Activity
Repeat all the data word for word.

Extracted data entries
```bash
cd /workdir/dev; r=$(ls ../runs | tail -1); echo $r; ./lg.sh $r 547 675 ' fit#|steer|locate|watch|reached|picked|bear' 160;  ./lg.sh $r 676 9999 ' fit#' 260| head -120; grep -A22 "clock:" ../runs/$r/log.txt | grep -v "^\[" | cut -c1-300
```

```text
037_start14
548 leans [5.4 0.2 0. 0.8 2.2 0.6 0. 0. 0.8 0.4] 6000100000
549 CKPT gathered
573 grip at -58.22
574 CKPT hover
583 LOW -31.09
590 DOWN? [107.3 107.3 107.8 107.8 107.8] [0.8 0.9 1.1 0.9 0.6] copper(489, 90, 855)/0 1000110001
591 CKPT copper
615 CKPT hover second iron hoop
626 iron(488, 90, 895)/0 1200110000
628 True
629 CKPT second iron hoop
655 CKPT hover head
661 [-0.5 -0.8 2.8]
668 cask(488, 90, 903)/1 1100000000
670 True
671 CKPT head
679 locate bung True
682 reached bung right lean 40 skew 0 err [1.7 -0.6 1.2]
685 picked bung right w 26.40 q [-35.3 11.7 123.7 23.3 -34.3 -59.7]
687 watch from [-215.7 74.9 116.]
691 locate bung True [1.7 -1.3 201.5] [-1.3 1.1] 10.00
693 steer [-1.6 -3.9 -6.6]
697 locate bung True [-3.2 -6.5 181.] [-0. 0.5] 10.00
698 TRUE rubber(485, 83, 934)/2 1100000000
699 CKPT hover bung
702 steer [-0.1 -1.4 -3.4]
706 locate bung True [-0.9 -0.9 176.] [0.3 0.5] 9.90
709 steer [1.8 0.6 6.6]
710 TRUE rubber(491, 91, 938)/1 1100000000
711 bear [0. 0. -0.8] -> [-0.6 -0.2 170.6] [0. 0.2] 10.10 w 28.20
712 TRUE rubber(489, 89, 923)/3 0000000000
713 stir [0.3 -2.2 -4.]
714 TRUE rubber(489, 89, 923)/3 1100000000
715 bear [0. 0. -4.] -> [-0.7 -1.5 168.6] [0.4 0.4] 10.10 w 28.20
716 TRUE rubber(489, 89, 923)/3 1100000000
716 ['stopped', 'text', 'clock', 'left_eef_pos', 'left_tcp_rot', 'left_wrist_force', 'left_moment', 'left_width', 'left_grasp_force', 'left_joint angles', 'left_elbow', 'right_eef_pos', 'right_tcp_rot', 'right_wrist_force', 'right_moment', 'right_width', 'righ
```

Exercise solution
```bash
cd /workdir/dev; r=$(ls ../runs | tail -1); echo $r; ./lg.sh $r 547 675 ' fit#|steer|locate|watch|reached|picked|bear' 160;  ./lg.sh $r 676 9999 ' fit#' 260| head -120; grep -A22 "clock:" ../runs/$r/log.txt | grep -v "^\[" | cut -c1-300
```

```text
037_start14
548 leans [5.4 0.2 0. 0.8 2.2 0.6 0. 0. 0.8 0.4] 6000100000
549 CKPT gathered
573 grip at -58.22
574 CKPT hover
583 LOW -31.09
590 DOWN? [107.3 107.3 107.8 107.8 107.8] [0.8 0.9 1.1 0.9 0.6] copper(489, 90, 855)/0 1000110001
591 CKPT copper
615 CKPT hover second iron hoop
626 iron(488, 90, 895)/0 1200110000
628 True
629 CKPT second iron hoop
655 CKPT hover head
661 [-0.5 -0.8 2.8]
668 cask(488, 90, 903)/1 1100000000
670 True
671 CKPT head
679 locate bung True
682 reached bung right lean 40 skew 0 err [1.7 -0.6 1.2]
685 picked bung right w 26.40 q [-35.3 11.7 123.7 23.3 -34.3 -59.7]
687 watch from [-215.7 74.9 116.]
691 locate bung True [1.7 -1.3 201.5] [-1.3 1.1] 10.00
693 steer [-1.6 -3.9 -6.6]
697 locate bung True [-3.2 -6.5 181.] [-0. 0.5] 10.00
698 TRUE rubber(485, 83, 934)/2 1100000000
699 CKPT hover bung
702 steer [-0.1 -1.4 -3.4]
706 locate bung True [-0.9 -0.9 176.] [0.3 0.5] 9.90
709 steer [1.8 0.6 6.6]
710 TRUE rubber(491, 91, 938)/1 1100000000
711 bear [0. 0. -0.8] -> [-0.6 -0.2 170.6] [0. 0.2] 10.10 w 28.20
712 TRUE rubber(489, 89, 923)/3 0000000000
713 stir [0.3 -2.2 -4.]
714 TRUE rubber(489, 89, 923)/3 1100000000
715 bear [0. 0. -4.] -> [-0.7 -1.5 168.6] [0.4 0.4] 10.10 w 28.20
716 TRUE rubber(489, 89, 923)/3 1100000000
716 ['stopped', 'text', 'clock', 'left_eef_pos', 'left_tcp_rot', 'left_wrist_force', 'left_moment', 'left_width', 'left_grasp_force', 'left_joint angles', 'left_elbow', 'right_eef_pos', 'right_tcp_rot', 'right_wrist_force', 'right_moment', 'right_width', 'righ
```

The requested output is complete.